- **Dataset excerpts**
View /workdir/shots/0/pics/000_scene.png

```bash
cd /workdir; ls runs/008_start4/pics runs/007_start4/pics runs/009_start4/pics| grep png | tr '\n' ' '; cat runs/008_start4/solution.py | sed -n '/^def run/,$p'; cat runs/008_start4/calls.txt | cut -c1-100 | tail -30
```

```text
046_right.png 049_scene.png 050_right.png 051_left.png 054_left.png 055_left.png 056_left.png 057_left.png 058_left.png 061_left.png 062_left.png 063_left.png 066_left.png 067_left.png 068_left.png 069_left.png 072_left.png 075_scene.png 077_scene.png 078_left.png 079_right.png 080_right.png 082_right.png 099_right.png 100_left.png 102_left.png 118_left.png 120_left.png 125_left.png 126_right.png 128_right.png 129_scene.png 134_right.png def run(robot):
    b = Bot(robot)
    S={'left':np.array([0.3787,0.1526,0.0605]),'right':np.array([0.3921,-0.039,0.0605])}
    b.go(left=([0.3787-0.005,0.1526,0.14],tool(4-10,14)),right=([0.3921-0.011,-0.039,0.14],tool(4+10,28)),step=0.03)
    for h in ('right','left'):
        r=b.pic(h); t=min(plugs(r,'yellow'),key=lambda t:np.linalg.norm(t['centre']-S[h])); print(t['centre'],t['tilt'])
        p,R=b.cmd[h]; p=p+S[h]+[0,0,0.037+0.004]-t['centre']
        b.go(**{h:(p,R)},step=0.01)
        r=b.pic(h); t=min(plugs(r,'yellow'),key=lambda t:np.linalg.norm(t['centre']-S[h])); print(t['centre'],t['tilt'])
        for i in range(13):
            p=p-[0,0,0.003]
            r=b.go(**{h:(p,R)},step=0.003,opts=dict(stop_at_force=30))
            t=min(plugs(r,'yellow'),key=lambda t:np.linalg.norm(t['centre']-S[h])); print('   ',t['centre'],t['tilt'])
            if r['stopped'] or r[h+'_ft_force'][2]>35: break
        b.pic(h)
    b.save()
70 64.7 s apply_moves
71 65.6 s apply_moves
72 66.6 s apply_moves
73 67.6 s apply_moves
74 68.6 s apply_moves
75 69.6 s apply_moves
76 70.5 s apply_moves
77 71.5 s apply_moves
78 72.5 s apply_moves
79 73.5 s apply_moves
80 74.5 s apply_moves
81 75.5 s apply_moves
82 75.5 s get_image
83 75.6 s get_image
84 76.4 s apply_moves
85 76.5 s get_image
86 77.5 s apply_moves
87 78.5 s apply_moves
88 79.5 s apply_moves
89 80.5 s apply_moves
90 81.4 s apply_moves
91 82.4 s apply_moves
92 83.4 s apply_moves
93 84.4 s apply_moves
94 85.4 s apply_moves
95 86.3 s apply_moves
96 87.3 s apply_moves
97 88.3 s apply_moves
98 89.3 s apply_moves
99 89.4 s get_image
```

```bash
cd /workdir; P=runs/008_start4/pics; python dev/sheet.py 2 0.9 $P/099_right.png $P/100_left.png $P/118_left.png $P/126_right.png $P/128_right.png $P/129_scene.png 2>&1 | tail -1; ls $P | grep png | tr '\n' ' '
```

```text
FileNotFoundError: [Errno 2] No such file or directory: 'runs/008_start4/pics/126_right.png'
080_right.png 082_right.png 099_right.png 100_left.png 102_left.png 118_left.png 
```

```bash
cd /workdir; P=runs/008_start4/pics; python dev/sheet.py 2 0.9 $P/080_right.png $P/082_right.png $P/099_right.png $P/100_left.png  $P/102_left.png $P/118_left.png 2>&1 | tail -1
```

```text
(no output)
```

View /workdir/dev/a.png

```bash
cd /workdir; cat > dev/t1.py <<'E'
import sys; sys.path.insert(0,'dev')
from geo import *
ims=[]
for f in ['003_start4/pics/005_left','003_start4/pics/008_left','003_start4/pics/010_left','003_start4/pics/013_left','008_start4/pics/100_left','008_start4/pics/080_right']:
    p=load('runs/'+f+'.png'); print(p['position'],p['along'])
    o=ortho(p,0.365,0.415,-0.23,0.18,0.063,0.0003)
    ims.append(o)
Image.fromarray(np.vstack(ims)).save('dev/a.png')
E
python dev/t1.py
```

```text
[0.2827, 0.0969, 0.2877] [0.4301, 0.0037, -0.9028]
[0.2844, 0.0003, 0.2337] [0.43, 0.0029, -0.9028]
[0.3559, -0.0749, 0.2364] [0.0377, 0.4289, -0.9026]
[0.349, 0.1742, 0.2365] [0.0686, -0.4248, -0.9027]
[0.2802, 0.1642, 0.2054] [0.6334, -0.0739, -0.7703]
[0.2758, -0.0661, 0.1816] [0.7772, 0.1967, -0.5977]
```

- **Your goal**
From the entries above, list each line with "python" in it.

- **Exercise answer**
cd /workdir; P=runs/008_start4/pics; python dev/sheet.py 2 0.9 $P/099_right.png $P/100_left.png $P/118_left.png $P/126_right.png $P/128_right.png $P/129_scene.png 2>&1 | tail -1; ls $P | grep png | tr '\n' ' '
cd /workdir; P=runs/008_start4/pics; python dev/sheet.py 2 0.9 $P/080_right.png $P/082_right.png $P/099_right.png $P/100_left.png  $P/102_left.png $P/118_left.png 2>&1 | tail -1
python dev/t1.py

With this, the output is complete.